Stretching for those who sit a lot
Stretching for those who sit a lot
Anonim

Flexibility in the hamstrings and hamstrings is important for the health of the back, hips and knees, and during prolonged sitting, these parts of the body are almost constantly in a static and often uncomfortable position. Here are six simple stretching exercises to help you get rid of the discomfort after a long time on the couch.

Stretching for those who sit a lot
Stretching for those who sit a lot

In order not to harm the muscles, ligaments and tendons, it is recommended to perform this complex after a slight warm-up.

Vertical crease

Vertical crease
Vertical crease

A downward bend from a standing position with upwardly locked hands stretches the back of the thighs together with the hamstrings well and relaxes the shoulder girdle.

Performance

Stand up straight, feet shoulder-width apart, hands behind your back and locked in a lock. From this position, tilt downward, trying to reach with the crown of your feet and at the same time keeping your knees straight. Hands, clasped in the lock, are taken as far as possible behind the back. You should stretch your belly towards your hips, as is done in a standard fold, and try not to hunch your back.

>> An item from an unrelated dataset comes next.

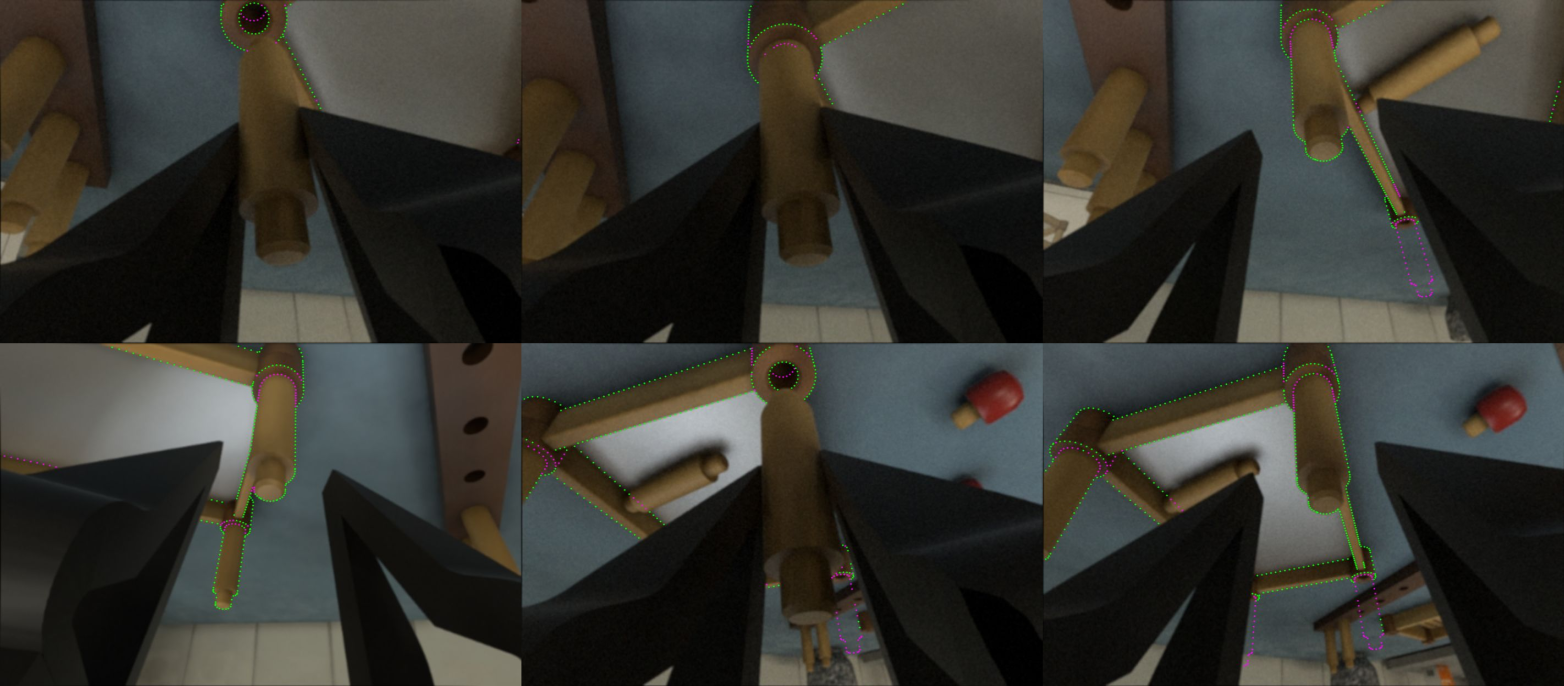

Once in the most accessible position for you, relax your back and neck, put your hands as far behind your back as possible and bend your knees slightly. Hold this position for 30 seconds and slowly straighten up.

Scissors

"Scissors"
"Scissors"

This exercise can be done anywhere and is safe for anyone with any back problems. "Scissors" is a good option if you feel that the back of your thighs is completely wooden.

Performance

Stand up straight with your feet together. Then take your left leg back about 60 cm and begin to slowly bend towards your right leg, keeping your back and both legs straight. As soon as you feel a pull in the hamstring, stop and hold this position for 30 seconds. Then return to the starting position and repeat the bend towards the other leg.

Standing stretch

Standing stretch
Standing stretch

If the previous stretch did not relax the tendons and muscles enough, you can try this advanced exercise. Usually it is performed on a bench (or on a parapet) after a run, but as a stretch after sitting at a table for a long time, it will also come off.

Performance

Stand up straight, put one heel on a dais (bench, curb, chair, sofa, low fence, and so on). The raised leg should be straight, the foot pointed towards you. Then begin to bend towards the extended leg, avoiding bending in the lower back and keeping the leg straight at the knee, that is, you should stretch your belly towards the hip and your chest towards the knee. Hold in the highest position possible for you for 30 seconds and switch legs.

Modified Barrier Stretch

Modified Barrier Stretch
Modified Barrier Stretch

Performance

Sit on the floor and extend your left leg in front of you. The right leg is bent at the knee and set aside as if you were about to sit in the lotus position, that is, the sole should practically touch the inner thigh of the left leg. Now begin to slowly lean forward, keeping your back straight. As in all previous options, you should reach for the thigh of the outstretched leg with your stomach, and your chest for the knee.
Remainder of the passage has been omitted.